WHILE Jamie Wall is disappointed that the GAA’s intervarsity competitions may not be played this year, he understands why such a decision has been taken.
On Wednesday, Higher Education GAA made the announcement that there would be no third-level competitions during the current academic year.
Kilbrittain man Wall is in charge of the Mary Immaculate College hurling team and led the Limerick institution to the 2017 Fitzgibbon Cup title as well as a final appearance against UCC in 2019. A third-year law and accounting student in UL, he is currently on work placement with legal firm Ronan Daly Jermyn in Cork and accepts that there are bigger issues in the world than the Fitz or Sigerson Cups.

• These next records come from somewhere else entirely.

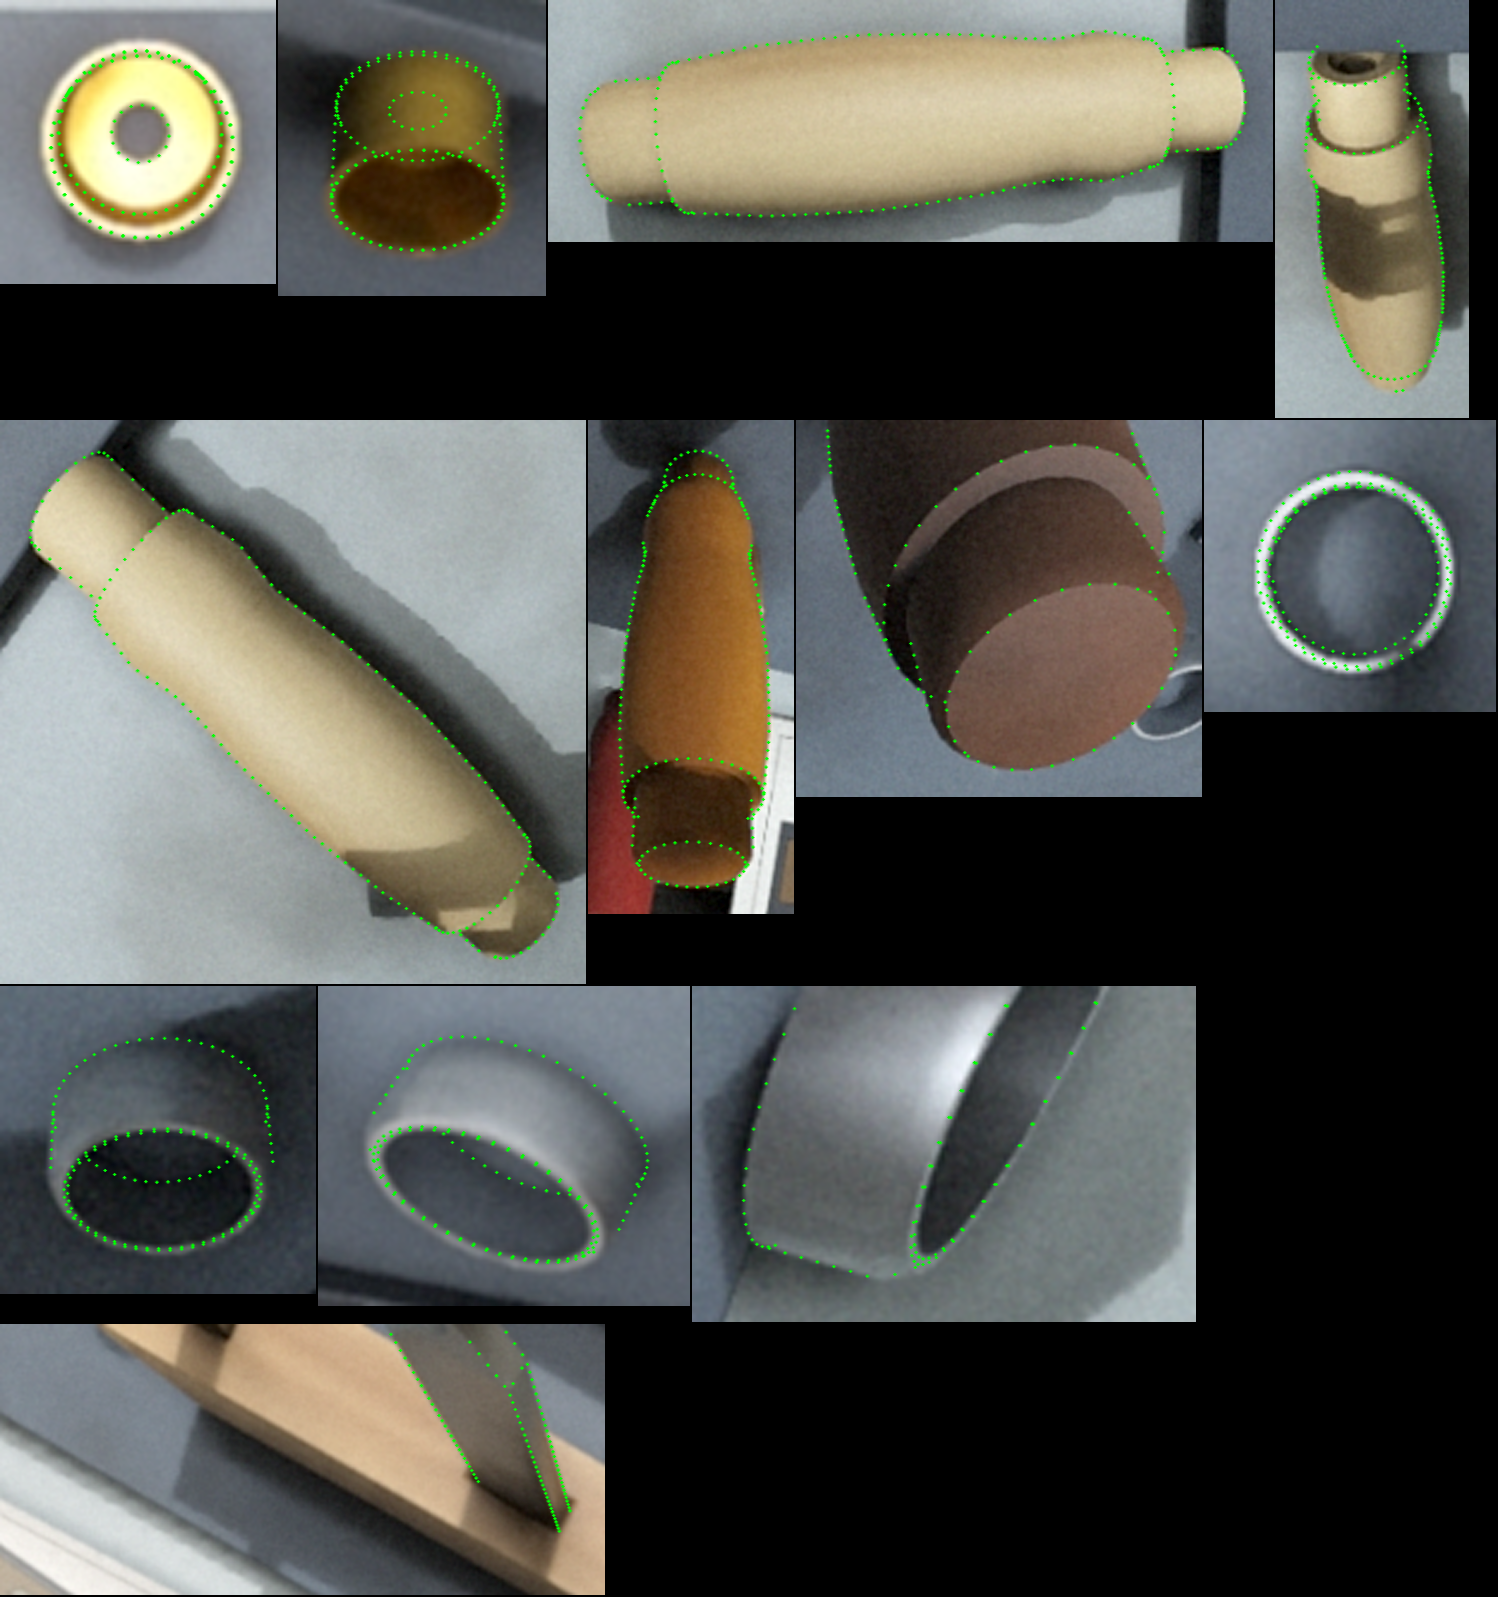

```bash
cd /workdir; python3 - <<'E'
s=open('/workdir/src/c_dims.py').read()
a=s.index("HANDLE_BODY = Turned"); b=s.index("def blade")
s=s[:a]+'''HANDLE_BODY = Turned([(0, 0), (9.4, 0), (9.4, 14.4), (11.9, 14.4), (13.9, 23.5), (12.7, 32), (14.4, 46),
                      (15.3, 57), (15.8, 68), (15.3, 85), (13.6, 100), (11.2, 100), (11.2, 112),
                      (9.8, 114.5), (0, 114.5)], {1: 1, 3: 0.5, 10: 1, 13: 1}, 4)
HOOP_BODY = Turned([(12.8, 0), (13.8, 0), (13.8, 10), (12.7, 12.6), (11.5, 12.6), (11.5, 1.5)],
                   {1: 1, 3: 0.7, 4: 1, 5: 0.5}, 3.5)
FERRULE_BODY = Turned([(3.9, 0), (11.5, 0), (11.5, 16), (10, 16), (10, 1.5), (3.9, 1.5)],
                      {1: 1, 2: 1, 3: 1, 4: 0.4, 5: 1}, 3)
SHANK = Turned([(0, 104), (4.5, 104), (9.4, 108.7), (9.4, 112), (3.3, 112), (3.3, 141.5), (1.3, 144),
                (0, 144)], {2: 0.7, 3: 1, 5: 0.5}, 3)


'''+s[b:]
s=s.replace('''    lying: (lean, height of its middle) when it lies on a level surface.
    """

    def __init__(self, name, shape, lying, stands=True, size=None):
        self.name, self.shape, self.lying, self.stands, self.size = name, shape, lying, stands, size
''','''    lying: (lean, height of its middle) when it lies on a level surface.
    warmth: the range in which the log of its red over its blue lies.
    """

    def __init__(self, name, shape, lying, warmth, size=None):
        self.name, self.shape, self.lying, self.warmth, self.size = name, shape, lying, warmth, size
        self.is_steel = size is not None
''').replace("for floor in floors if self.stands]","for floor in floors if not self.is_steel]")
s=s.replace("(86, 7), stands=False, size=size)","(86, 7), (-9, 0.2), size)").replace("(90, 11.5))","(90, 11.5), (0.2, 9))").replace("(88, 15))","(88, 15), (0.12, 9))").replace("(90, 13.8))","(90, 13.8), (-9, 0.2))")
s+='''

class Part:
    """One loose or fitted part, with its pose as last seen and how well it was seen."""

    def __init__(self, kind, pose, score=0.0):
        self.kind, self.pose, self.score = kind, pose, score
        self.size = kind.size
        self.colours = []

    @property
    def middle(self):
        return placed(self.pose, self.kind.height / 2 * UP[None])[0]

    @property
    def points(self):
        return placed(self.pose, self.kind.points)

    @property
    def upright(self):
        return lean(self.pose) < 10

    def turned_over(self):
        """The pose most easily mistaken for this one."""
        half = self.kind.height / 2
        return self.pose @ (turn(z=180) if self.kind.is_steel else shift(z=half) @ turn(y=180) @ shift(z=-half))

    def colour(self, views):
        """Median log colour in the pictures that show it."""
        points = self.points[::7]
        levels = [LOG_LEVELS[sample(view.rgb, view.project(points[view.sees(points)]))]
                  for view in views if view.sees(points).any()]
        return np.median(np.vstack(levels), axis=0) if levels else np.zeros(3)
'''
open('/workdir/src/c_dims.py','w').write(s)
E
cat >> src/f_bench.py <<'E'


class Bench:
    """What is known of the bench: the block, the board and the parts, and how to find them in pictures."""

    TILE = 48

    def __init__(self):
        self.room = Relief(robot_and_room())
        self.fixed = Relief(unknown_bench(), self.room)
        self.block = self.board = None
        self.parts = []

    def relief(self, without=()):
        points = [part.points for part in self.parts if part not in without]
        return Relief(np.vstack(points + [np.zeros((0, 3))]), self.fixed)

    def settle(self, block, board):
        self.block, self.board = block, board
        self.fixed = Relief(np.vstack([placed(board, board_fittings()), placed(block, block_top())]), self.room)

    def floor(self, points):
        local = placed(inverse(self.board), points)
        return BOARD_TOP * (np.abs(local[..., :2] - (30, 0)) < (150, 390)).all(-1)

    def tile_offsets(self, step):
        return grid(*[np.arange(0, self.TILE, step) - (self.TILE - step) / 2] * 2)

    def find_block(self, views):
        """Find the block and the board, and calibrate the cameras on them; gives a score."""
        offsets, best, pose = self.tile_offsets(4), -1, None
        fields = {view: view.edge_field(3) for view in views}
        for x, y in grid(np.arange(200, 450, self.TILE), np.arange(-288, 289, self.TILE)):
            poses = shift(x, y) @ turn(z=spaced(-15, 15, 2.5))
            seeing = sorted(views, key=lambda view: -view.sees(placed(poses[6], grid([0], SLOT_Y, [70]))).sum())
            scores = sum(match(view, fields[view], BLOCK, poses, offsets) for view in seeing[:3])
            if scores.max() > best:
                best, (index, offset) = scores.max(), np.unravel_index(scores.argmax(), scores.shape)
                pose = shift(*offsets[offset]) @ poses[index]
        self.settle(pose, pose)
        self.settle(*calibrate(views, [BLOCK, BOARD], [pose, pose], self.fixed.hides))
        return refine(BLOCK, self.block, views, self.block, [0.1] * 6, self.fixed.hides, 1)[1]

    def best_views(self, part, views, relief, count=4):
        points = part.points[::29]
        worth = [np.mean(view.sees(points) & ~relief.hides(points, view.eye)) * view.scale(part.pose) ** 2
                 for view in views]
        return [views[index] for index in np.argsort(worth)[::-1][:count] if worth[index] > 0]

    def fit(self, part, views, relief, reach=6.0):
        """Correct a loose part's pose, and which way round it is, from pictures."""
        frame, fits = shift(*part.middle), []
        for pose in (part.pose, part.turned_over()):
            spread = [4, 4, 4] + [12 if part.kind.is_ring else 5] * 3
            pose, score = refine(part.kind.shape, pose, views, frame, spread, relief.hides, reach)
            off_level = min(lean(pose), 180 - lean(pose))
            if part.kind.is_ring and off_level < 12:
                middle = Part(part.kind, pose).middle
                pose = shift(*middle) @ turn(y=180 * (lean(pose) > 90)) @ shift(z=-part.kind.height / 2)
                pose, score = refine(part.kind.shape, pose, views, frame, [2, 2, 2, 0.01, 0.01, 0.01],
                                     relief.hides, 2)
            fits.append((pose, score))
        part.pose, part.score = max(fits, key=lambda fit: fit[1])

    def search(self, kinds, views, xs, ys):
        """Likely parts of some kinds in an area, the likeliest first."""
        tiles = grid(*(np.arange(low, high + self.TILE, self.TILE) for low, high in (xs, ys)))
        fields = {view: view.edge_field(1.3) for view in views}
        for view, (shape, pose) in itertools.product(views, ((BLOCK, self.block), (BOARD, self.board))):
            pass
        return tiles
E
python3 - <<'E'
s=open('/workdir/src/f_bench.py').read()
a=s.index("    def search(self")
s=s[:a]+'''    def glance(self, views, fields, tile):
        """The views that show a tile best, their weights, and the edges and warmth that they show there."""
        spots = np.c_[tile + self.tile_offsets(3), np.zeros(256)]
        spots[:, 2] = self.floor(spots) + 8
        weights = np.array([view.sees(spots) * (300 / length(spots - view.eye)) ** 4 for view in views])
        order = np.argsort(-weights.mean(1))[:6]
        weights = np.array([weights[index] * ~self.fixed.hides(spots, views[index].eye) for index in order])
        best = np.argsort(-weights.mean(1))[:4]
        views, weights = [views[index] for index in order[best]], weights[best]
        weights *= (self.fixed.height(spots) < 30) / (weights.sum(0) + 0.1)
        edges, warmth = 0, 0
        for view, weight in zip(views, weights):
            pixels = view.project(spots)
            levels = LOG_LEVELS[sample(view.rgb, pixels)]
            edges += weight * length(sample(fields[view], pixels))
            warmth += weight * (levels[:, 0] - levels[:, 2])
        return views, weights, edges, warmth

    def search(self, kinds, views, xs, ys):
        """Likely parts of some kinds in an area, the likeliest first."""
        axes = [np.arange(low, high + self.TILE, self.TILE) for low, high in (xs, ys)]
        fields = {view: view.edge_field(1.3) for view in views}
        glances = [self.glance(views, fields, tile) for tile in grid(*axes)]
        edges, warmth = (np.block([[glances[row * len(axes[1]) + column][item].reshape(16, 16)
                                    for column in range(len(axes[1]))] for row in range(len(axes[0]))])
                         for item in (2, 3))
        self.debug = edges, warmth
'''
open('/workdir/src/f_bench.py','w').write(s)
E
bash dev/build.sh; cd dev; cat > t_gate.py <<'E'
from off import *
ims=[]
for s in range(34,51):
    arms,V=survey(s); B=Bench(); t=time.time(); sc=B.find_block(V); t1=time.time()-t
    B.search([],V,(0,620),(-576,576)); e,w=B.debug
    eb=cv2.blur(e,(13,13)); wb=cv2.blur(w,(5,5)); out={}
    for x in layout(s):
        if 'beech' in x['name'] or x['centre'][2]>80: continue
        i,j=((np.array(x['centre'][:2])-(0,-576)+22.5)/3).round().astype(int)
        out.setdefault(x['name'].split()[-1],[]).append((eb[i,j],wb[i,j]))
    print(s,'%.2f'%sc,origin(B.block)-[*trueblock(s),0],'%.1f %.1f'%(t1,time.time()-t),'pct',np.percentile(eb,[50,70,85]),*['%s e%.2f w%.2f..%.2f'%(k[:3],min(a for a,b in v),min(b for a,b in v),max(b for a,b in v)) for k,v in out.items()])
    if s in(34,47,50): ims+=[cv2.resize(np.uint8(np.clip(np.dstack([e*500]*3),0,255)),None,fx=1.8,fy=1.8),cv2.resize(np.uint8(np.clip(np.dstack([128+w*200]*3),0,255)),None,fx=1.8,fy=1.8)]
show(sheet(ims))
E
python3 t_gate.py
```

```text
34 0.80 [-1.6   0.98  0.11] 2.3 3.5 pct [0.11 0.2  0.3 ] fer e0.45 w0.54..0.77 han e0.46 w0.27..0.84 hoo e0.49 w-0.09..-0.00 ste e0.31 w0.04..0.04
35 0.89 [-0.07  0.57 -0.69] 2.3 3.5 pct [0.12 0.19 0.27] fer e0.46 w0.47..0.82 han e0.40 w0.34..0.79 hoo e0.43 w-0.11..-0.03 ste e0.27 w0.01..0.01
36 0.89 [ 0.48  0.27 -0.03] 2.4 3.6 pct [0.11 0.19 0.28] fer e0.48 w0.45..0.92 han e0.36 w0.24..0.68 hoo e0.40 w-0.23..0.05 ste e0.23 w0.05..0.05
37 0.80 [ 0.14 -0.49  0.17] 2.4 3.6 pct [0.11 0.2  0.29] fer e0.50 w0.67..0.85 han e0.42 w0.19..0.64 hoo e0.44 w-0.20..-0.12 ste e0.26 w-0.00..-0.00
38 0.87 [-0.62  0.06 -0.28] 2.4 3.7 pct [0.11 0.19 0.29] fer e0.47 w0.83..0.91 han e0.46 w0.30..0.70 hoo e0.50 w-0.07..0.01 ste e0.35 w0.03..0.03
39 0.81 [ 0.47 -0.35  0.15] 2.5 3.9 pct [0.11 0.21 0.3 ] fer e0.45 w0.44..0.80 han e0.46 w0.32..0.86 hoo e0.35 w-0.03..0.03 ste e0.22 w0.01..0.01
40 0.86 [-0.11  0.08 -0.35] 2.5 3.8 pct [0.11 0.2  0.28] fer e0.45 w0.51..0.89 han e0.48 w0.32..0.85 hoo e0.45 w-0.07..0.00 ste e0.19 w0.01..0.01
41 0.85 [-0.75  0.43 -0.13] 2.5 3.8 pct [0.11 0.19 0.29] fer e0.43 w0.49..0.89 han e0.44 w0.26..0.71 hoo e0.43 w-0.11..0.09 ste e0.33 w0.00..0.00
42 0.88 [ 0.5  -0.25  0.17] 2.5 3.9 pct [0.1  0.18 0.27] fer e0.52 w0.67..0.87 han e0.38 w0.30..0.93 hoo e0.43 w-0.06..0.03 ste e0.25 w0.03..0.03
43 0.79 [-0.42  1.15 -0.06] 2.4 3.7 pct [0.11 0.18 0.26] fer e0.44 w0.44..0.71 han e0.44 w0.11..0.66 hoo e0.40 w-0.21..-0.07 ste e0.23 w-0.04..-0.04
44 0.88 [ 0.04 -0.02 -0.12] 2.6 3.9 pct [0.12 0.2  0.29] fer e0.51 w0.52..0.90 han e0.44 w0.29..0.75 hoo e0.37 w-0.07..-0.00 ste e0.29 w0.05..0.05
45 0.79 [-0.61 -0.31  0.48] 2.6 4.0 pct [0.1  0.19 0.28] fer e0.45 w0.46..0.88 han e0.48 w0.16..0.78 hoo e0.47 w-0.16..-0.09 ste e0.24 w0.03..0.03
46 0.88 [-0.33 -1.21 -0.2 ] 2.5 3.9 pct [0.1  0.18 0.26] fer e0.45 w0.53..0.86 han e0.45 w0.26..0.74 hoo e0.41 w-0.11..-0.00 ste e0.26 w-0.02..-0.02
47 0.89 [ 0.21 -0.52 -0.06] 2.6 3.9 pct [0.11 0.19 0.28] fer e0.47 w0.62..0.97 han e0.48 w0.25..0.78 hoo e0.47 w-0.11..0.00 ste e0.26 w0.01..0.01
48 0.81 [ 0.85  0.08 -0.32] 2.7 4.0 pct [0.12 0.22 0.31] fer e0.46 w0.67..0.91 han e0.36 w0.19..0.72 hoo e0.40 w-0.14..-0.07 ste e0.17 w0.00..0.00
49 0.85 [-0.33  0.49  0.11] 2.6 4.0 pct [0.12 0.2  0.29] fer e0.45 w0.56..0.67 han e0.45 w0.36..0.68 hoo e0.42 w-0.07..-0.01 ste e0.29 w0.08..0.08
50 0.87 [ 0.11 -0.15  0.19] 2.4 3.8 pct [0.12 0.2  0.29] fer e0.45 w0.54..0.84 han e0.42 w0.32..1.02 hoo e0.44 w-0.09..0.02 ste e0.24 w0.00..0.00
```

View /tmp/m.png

‘Obviously, it’s very disappointing but it’s not surprising,’ he said.
‘Realistically, with numbers the way they are, you couldn’t stand over bringing guys from all over the country into one camp and then sending them back out around the country. Of all the competitions in the GAA, it’s unfortunately the least suited to surviving in the current climate. I have no complaints – we all have to make sacrifices and this is no different. Right now, the numbers are so high that it’s not safe to run any competitions. Sport in general is, rightly, down the pecking order.
‘While they are important competitions going forward, what’s more important right now is people’s health. Please God, we’ll be back in October either with league or some other creative solution.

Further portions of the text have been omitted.